According to our test results, the error between \(y_1\) and \(\alpha _{12}x_2\) is smaller than \(10^{-6}\). Although it is not the complete synchronization, it can be used in real applications. This section indicates that synchronization of the two fractional-order chaotic systems is successfully realized in the digital circuit.

Fig. 12
figure 12

Synchronization results by DSP implementation a synchronization plot of \(x_2-y_1\) with \(\alpha _{12} = 0.5\); b time series of \(x_2\) and \(y_1\) with \(\alpha _{12} = 0.5\); c synchronization plot of \(x_2-y_1\) with \(\alpha _{12}\) =2; d time series of \(x_2\) and \(y_1\) with \(\alpha _{12}\) = 2; e synchronization plot of \(x_2-y_1\) when \(\alpha _{12}\) = 1; f time series of \(x_2\) and \(y_1\) with \(\alpha _{12}\) = 1

5 Conclusion

In this paper, generalized synchronization of fractional-order simplified Lorenz hyperchaotic systems is investigated where the active controller and linear feedback controller are designed.
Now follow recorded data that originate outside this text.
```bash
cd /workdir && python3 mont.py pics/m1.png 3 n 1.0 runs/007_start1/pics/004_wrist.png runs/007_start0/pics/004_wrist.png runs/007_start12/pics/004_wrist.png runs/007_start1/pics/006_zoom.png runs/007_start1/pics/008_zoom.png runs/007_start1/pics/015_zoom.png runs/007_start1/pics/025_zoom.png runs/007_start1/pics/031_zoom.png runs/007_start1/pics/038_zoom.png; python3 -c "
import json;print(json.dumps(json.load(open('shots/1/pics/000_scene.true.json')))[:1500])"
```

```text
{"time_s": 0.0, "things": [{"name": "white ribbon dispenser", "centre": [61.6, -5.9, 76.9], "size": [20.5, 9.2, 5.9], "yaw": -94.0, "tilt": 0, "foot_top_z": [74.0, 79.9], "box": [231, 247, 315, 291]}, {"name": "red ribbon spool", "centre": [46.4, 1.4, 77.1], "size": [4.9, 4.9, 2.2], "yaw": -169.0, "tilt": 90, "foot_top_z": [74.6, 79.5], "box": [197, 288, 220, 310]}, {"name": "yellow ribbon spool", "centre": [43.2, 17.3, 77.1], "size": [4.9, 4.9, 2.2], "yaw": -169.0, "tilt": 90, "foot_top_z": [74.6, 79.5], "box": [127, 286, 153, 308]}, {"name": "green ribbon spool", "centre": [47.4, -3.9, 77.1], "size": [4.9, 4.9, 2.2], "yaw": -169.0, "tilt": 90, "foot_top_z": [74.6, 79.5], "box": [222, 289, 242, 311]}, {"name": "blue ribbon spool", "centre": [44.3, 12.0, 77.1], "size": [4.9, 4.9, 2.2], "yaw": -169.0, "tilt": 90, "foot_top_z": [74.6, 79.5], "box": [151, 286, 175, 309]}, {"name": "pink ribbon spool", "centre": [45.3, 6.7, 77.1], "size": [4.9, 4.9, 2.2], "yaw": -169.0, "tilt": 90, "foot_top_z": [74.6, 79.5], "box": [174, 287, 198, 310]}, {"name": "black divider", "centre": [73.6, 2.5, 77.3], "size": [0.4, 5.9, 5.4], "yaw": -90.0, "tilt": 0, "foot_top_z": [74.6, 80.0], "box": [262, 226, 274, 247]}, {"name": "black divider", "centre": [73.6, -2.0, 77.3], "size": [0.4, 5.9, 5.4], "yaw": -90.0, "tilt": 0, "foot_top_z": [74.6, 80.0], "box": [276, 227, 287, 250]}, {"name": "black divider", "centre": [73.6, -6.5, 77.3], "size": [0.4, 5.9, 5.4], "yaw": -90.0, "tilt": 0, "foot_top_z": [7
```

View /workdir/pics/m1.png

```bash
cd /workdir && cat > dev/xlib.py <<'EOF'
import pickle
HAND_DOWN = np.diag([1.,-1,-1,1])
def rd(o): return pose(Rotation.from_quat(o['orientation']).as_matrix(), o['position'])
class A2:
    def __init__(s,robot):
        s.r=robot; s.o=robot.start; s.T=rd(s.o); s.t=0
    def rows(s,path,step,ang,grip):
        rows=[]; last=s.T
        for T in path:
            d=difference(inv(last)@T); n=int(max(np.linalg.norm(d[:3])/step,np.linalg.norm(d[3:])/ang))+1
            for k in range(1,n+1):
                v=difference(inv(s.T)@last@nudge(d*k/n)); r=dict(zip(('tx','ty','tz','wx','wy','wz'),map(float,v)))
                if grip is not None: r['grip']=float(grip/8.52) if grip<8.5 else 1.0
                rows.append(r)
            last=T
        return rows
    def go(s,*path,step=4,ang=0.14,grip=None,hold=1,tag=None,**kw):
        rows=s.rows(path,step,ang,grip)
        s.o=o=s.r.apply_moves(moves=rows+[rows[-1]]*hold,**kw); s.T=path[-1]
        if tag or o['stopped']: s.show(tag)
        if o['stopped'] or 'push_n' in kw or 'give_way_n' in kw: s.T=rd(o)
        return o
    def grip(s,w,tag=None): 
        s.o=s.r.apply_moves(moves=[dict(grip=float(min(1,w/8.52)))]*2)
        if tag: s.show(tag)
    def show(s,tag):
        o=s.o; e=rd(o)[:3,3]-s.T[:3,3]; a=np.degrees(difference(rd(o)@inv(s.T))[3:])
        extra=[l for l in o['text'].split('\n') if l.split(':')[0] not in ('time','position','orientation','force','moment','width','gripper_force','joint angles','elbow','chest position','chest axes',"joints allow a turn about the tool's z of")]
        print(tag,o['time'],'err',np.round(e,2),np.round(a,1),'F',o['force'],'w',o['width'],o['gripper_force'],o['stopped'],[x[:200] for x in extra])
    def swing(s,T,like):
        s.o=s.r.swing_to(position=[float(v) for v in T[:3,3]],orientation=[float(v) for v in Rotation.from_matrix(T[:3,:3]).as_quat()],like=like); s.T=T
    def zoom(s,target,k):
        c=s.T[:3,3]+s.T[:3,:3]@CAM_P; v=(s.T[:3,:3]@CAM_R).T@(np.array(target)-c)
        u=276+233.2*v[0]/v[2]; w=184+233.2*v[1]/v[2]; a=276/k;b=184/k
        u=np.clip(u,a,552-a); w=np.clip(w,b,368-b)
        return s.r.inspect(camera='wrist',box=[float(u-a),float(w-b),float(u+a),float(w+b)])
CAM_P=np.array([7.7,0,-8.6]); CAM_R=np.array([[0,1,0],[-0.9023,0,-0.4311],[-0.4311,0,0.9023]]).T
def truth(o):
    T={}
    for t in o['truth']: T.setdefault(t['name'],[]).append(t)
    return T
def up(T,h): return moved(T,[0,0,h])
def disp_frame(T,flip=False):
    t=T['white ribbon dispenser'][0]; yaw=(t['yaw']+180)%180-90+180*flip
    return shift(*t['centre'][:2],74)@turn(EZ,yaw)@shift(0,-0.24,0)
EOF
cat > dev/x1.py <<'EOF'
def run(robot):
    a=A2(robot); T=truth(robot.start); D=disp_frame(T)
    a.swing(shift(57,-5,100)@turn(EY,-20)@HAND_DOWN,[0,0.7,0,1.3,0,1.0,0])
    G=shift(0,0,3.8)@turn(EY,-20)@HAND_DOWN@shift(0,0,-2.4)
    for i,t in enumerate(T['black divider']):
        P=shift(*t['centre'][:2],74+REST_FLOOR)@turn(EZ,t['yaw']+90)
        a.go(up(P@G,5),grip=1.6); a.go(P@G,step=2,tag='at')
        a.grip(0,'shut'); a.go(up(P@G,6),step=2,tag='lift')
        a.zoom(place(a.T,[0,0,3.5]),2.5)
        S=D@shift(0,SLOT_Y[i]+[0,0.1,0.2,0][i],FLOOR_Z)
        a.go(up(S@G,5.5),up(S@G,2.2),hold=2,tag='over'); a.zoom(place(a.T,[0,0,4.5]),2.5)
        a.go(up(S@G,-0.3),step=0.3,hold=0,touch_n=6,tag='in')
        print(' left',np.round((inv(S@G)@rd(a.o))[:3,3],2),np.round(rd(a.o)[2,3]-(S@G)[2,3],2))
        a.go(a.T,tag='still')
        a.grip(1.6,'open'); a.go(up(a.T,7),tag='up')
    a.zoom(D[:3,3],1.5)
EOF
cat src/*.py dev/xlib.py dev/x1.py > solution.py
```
By employing the Adomian decomposition method (ADM), numerical solutions of the two synchronized systems are obtained. Then, we numerically analyzed the synchronization phenomenon with two cases including the generalized dislocated synchronization and the generalized linear synchronization, and some new results are found. By employing the DSP technique, the proposed synchronization scheme is realized in the DSP developing boards in which the chip is TMS320F28335. The conclusions of this article are drawn as follows.

  1. (1)

    Numerical solutions obtained by ADM have fast speed for numerical simulation and work well in the DSP board, which shows that the solutions are good for real applications.

  2. (2)

    The synchronization setup time is decreasing with the increasing derivative order q and decreases with the increase in control parameter k.

  3. (3)

    The synchronization phenomenon is observed in the intermediate variables, and it shows that the intermediate variables can also be used in real applications.

  4. (4)

    The synchronization results captured in the oscilloscope are consistent with the simulation results. It shows that synchronization of fractional-order chaotic systems can be used in the engineering field.